Nanodiamonds for Medical Applications: Interaction with Blood in Vitro and in Vivo.

Nanodiamonds (ND) have emerged to be a widely-discussed nanomaterial for their applications in biological studies and for medical diagnostics and treatment. The potentials have been successfully demonstrated in cellular and tissue models in vitro. For medical applications, further in vivo studies on various applications become important. One of the most challenging possibilities of ND biomedical application is controllable drug delivery and tracing. That usually assumes ND interaction with the blood system. In this work, we study ND interaction with rat blood and analyze how the ND surface modification and coating can optimize the ND interaction with the blood. It was found that adsorption of a low concentration of ND does not affect the oxygenation state of red blood cells (RBC). The obtained in vivo results are compared to the results of in vitro studies of nanodiamond interaction with rat and human blood and blood components, such as red blood cells and blood plasma. An in vivo animal model shows ND injected in blood attach to the RBC membrane and circulate with blood for more than 30 min; and ND do not stimulate an immune response by measurement of proinflammatory cytokine TNF-α with ND injected into mice via the caudal vein. The results further confirm nanodiamonds' safety in organisms, as well as the possibility of their application without complicating the blood's physiological conditions.

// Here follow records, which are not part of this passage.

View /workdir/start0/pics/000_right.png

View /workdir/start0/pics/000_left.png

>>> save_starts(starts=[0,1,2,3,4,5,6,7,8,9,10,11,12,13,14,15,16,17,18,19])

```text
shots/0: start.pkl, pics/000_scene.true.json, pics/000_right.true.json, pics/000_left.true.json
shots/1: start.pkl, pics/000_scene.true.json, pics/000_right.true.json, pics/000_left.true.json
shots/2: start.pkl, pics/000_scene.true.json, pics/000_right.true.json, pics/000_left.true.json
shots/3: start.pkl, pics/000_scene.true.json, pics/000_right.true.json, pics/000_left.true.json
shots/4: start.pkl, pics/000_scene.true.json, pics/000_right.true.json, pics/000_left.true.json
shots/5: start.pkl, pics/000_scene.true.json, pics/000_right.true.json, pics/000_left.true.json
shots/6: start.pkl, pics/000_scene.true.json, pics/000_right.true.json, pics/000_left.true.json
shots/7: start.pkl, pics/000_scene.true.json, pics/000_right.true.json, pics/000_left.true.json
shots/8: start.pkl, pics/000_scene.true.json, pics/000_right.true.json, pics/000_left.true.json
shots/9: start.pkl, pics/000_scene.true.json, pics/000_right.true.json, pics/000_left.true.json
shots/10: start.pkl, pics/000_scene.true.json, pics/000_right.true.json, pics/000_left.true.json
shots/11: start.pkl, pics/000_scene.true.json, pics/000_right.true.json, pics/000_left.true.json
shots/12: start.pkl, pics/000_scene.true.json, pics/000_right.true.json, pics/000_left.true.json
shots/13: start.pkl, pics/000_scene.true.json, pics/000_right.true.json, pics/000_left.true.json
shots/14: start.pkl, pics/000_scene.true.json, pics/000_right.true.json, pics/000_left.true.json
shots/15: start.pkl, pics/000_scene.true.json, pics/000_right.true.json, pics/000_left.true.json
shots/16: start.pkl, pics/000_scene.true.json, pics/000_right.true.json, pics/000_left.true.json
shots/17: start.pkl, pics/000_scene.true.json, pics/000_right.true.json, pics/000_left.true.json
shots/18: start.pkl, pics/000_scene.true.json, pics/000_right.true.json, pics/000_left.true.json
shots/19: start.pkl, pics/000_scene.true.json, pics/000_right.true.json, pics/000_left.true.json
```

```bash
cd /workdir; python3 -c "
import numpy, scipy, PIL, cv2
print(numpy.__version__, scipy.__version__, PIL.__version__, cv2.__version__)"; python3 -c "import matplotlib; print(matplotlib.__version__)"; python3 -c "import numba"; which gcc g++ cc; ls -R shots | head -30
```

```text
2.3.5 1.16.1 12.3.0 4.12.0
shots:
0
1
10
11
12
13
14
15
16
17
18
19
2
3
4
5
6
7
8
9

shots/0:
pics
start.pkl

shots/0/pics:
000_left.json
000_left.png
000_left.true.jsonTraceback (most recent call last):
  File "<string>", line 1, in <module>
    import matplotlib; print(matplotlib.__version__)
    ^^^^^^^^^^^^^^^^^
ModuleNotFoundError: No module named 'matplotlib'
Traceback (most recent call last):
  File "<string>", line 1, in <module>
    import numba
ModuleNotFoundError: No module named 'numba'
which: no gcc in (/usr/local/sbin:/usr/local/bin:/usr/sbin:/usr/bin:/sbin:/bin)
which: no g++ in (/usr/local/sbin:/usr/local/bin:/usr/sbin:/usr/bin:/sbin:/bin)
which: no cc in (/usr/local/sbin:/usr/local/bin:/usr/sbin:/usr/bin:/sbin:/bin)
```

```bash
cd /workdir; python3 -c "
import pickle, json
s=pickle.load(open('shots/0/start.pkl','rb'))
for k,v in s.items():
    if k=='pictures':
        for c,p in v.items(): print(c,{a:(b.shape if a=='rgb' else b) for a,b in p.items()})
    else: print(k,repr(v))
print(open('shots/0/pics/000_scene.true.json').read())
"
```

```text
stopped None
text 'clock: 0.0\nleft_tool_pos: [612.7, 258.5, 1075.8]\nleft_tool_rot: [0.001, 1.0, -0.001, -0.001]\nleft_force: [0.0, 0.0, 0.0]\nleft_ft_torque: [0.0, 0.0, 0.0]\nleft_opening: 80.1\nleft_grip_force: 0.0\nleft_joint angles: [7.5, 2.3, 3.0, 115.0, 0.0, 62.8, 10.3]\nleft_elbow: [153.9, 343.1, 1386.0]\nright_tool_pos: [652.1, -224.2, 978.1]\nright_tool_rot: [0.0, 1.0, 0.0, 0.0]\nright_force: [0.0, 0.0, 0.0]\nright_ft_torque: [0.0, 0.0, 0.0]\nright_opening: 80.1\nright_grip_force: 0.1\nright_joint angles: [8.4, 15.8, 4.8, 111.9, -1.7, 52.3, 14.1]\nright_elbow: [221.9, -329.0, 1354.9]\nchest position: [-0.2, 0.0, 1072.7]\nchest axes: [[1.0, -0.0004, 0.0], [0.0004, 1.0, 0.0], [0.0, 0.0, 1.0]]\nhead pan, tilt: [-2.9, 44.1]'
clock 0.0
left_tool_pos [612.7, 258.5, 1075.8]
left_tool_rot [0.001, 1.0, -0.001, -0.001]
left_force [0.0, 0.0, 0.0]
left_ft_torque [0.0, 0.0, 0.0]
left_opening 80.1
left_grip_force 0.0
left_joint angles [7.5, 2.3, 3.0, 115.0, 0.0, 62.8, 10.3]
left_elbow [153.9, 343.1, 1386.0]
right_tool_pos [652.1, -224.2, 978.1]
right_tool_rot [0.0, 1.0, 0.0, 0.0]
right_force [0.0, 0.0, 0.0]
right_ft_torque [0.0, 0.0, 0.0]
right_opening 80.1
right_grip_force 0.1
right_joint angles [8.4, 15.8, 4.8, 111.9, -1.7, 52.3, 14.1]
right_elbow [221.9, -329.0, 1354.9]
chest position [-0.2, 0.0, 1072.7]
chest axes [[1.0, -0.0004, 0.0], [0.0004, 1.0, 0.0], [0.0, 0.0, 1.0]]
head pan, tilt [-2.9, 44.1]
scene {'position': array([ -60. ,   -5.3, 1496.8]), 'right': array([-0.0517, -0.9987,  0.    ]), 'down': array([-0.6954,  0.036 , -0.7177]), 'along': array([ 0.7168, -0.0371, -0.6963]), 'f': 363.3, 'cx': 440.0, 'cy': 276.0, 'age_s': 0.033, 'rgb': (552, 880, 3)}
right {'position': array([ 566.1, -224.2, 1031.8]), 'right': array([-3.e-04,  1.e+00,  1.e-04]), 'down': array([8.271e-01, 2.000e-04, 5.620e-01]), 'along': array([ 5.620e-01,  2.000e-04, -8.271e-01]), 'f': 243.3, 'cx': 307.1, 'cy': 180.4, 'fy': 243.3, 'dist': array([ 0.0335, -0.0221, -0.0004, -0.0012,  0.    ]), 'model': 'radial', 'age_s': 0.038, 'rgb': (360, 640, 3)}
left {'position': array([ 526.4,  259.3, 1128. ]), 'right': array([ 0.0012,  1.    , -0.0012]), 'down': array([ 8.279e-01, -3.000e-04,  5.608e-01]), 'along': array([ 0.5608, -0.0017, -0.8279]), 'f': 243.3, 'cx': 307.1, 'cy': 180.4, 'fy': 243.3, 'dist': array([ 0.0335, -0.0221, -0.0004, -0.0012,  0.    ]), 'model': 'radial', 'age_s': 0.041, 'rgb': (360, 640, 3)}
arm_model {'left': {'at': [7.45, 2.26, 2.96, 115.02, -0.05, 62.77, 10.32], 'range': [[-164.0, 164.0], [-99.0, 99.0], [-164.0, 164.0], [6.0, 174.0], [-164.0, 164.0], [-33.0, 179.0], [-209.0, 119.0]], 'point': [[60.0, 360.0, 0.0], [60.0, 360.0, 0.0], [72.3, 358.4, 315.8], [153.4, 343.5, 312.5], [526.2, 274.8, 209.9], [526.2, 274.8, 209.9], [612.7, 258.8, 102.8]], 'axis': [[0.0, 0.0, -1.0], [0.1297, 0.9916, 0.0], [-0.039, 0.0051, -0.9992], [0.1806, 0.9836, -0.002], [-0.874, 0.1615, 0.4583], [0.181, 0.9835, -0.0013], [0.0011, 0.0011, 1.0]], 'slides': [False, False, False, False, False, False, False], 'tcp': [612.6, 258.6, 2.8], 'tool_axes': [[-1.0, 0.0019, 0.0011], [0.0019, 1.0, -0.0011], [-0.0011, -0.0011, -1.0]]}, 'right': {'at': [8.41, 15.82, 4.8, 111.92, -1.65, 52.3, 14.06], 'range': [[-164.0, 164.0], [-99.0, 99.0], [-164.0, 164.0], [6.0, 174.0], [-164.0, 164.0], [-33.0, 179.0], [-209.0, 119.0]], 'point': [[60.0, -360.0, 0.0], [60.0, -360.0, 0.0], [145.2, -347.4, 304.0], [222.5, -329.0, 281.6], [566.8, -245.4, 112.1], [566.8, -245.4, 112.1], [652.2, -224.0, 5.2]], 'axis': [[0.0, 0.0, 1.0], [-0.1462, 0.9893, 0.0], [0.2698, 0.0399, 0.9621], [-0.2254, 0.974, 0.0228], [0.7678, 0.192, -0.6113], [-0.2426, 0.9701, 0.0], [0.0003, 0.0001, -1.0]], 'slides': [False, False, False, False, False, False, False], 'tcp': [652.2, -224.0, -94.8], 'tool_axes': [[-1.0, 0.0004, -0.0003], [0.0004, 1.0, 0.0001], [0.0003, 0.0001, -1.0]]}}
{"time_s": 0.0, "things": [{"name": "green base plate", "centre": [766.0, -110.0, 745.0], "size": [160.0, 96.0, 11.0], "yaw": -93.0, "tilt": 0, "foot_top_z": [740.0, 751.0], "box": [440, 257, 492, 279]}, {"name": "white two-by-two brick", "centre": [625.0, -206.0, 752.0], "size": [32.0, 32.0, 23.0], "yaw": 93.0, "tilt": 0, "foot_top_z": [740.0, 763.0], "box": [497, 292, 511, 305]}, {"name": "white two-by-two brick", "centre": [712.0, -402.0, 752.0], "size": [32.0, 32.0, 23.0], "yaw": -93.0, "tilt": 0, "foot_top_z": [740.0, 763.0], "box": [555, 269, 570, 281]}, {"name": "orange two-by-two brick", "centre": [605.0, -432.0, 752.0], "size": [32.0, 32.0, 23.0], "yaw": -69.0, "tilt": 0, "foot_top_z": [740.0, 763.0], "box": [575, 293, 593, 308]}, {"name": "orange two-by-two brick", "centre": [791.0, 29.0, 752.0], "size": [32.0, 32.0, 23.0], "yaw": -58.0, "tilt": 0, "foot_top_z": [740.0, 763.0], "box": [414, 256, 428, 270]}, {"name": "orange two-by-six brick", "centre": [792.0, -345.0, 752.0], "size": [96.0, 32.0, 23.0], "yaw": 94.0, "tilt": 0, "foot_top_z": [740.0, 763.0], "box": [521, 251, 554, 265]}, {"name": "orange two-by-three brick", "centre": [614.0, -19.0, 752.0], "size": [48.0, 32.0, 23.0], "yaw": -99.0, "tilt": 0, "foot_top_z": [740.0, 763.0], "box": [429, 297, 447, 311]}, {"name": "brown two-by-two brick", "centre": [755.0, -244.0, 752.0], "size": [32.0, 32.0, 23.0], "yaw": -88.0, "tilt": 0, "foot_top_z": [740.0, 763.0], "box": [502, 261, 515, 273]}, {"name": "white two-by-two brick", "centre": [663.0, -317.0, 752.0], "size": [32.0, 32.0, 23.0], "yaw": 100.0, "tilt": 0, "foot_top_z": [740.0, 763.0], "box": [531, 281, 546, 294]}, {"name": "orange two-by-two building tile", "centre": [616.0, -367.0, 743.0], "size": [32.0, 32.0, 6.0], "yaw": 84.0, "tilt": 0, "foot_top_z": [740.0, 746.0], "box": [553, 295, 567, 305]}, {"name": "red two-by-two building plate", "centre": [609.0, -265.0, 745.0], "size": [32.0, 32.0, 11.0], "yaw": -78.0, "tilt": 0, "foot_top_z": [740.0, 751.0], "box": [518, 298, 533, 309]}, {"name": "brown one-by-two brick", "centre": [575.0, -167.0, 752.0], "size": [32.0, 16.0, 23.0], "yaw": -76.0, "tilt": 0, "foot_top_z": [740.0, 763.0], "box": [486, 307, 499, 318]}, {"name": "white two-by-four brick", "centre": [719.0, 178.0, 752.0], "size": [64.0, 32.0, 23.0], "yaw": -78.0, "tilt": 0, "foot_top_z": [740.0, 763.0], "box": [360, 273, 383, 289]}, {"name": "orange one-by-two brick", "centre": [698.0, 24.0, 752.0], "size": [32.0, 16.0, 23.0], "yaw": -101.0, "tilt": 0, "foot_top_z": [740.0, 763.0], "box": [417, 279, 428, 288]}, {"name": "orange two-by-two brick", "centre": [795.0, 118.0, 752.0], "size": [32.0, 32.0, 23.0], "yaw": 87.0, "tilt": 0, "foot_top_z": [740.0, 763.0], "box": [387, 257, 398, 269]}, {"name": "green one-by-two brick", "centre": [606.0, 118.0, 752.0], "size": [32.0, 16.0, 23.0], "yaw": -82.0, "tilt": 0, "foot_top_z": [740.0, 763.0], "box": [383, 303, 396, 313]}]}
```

The influence of nanodiamond on the oxygenation states and micro rheological properties of human red blood cells in vitro.

Nanodiamond has been proven to be biocompatible and proposed for various biomedical applications. Recently, nanometer-sized diamonds have been demonstrated as an effective Raman/fluorescence probe for bio-labeling, as well as, for drug delivery. Bio-labeling/drug delivery can be extended to the human blood system, provided one understands the interaction between nanodiamonds and the blood system. Here, the interaction of nanodiamonds (5 and 100 nm) with human red blood cells (RBC) in vitro is discussed. Measurements have been facilitated using Raman spectroscopy, laser scanning fluorescence spectroscopy, and laser diffractometry (ektacytometry). Data on cell viability and hemolytic analysis are also presented. Results indicate that the nanodiamonds in the studied condition do not cause hemolysis, and the cell viability is not affected. Importantly, the oxygenation/deoxygenation process was not found to be altered when nanodiamonds interacted with the RBC. However, the nanodiamond can affect some RBC properties such as deformability and aggregation in a concentration dependent manner. These results suggest that the nanodiamond can be used as an effective bio-labeling and drug delivery tool in ambient conditions, without complicating the blood's physiological conditions. However, controlling the blood properties including deformability of RBCs and rheological properties of blood is necessary during treatment.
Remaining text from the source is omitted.